I don’t see the Dodgers fading away from the playoff picture quickly, but expect an eventual downturn with the Giants and Padres rising in quality for the foreseeable future.

One day Dodger fans will look back yearning for the days of Kershaw and Jansen and Seager and Scully.

For now, we wait 5 months for spring and baseball to return.

Inspirational Dodger Opening Day

Due to my son’s school being closed on Monday, I had to take a day off of work to be home with him. That day happened to be my birthday, so the stars were aligned when I found out that April 1 was also the Dodgers’ Opening Day. And it was an experience that I will never forget (and I hope my son doesn’t forget either).

If someone asked me what would you like to see on Opening Day, there is no way I could have asked for all the wonderful moments that occurred at Dodger Stadium.  The fact that my boyhood idol, Sandy Koufax, threw out the ceremonial first pitch, and that Dodger legendary hall of fame announcer, Vin Scully, narrated the whole scene over the P.A. system was fantastic. I told my son that no matter how the game played out, the day was already amazing.

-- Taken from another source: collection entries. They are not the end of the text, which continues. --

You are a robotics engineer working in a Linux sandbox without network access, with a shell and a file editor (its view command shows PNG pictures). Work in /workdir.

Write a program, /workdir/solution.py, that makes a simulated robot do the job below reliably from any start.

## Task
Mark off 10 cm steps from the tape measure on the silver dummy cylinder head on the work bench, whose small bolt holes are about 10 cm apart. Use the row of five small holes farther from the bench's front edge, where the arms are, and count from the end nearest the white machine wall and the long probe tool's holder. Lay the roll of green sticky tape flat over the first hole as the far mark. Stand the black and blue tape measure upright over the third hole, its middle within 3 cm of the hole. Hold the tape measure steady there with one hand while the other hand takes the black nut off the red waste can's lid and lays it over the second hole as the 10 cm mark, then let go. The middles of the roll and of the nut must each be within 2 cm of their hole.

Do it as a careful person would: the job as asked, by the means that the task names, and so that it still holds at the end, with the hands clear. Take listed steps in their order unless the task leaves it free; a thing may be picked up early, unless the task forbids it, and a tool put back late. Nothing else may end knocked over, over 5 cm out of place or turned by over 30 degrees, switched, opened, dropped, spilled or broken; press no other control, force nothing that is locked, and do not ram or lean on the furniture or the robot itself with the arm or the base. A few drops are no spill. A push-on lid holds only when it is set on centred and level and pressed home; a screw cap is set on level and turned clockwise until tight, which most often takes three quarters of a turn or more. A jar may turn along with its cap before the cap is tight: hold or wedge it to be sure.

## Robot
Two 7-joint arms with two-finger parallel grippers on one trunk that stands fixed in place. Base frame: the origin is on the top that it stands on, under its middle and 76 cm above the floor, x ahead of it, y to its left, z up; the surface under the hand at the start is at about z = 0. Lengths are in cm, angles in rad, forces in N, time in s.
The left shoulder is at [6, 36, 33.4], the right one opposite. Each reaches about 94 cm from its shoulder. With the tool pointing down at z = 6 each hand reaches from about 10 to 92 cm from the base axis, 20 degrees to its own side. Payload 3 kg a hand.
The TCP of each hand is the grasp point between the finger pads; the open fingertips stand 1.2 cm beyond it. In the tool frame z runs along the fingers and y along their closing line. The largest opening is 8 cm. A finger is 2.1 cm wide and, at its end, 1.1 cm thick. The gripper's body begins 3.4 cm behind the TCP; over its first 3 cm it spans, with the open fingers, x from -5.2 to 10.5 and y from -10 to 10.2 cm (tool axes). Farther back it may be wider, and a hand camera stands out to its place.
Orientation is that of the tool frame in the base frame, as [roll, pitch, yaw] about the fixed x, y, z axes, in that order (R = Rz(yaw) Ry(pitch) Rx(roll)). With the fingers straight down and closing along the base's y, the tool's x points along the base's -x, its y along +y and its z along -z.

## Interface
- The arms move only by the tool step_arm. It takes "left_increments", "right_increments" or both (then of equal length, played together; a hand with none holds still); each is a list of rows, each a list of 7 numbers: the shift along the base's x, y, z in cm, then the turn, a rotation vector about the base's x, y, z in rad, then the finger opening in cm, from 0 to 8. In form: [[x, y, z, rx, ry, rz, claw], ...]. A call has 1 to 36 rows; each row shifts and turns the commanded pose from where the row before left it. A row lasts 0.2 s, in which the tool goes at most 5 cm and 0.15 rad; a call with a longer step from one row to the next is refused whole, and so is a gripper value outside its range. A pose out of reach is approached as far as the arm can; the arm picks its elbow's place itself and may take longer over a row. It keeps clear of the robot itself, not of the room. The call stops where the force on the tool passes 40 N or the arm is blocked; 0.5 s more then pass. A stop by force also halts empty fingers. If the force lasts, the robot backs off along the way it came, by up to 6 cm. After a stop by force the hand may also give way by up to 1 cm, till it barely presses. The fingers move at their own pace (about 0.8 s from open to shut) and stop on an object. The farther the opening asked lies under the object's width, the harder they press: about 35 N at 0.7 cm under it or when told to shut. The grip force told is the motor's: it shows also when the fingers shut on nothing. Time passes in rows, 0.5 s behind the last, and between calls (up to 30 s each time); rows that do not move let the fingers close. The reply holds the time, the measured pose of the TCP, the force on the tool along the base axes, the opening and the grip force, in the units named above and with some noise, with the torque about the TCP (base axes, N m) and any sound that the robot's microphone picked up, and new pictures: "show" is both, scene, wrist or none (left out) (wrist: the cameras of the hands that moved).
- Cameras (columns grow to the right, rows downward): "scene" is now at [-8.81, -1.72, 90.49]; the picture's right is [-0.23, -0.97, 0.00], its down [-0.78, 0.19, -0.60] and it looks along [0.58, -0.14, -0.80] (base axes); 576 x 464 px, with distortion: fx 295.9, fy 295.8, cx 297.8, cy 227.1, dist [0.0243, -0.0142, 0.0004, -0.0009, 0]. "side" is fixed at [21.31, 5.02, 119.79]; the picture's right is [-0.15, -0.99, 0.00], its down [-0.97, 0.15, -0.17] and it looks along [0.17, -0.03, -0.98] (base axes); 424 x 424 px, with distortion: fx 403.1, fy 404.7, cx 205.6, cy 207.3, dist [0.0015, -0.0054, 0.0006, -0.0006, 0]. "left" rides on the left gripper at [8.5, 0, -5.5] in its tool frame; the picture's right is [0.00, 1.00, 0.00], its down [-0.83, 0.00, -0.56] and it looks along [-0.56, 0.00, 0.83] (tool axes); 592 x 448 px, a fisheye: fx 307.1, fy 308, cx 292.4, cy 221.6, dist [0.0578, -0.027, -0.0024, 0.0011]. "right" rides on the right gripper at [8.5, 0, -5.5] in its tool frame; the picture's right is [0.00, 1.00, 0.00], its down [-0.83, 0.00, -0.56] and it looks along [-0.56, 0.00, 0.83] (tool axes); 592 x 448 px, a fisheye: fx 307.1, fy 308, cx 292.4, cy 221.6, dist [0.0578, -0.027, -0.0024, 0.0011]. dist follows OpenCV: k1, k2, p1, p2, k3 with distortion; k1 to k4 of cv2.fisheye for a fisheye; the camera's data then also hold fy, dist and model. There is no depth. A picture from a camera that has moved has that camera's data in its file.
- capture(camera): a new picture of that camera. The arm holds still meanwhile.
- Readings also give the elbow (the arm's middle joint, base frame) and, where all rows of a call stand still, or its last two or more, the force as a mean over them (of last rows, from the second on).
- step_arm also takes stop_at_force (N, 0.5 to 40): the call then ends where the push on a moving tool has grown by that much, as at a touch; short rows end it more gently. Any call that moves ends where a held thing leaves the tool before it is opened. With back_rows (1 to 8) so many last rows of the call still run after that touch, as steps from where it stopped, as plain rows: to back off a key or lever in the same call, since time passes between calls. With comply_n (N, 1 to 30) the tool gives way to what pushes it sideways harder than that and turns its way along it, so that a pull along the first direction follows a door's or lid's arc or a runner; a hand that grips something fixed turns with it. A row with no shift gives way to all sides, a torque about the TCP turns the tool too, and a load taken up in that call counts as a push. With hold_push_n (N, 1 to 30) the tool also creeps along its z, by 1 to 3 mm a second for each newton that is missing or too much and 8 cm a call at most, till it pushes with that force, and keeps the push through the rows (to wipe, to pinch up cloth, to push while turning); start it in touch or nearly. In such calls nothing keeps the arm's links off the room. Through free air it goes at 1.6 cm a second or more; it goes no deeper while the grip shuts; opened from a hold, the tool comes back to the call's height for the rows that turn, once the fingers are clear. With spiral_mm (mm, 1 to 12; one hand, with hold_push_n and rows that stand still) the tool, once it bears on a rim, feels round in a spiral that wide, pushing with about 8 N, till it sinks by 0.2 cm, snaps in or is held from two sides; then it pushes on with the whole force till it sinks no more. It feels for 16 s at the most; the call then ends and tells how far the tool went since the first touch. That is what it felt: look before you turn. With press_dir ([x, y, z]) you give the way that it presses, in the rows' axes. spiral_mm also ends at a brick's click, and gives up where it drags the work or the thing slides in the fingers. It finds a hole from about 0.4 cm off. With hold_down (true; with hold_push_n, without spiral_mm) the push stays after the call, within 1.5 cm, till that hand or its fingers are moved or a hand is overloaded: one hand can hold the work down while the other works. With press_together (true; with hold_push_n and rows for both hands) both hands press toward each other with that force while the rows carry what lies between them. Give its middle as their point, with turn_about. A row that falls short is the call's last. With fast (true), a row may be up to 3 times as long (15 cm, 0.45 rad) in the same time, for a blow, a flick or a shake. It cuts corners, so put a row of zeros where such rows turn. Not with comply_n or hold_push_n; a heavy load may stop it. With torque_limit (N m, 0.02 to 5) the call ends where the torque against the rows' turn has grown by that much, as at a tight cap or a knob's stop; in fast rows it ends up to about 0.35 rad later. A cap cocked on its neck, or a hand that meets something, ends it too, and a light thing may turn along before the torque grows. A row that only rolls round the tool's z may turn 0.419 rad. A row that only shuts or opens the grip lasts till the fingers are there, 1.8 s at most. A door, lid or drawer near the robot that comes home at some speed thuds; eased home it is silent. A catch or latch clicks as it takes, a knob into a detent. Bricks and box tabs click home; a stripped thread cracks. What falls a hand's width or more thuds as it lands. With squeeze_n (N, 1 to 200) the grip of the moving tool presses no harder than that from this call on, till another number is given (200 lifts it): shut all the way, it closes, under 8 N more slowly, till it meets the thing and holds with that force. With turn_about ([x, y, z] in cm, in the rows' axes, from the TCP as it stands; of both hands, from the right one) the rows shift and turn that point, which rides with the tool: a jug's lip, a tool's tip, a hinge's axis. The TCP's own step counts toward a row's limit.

Little did we know what was to unfold. Clayton Kershaw, a southpaw like Koufax (notice how both of their names start with ‘K’, a letter that symbolizes a strikeout), broke a scoreless tie leading off the bottom of the eighth inning with his first career home run, then pitched a complete game, a shutout no less. Well, even the best Hollywood screenwriter could not have come up with such a scenario.

I’ll forever remember Monday’s game and the fact that my son shared it all with me.  But my birthday wasn’t over with yet. 

Later that evening, my son pitched a scoreless final inning for his little league team, striking out the side.  He told me he felt inspired seeing Sandy Koufax.  That’s the best birthday present a dad could ever have.  Like father, like son.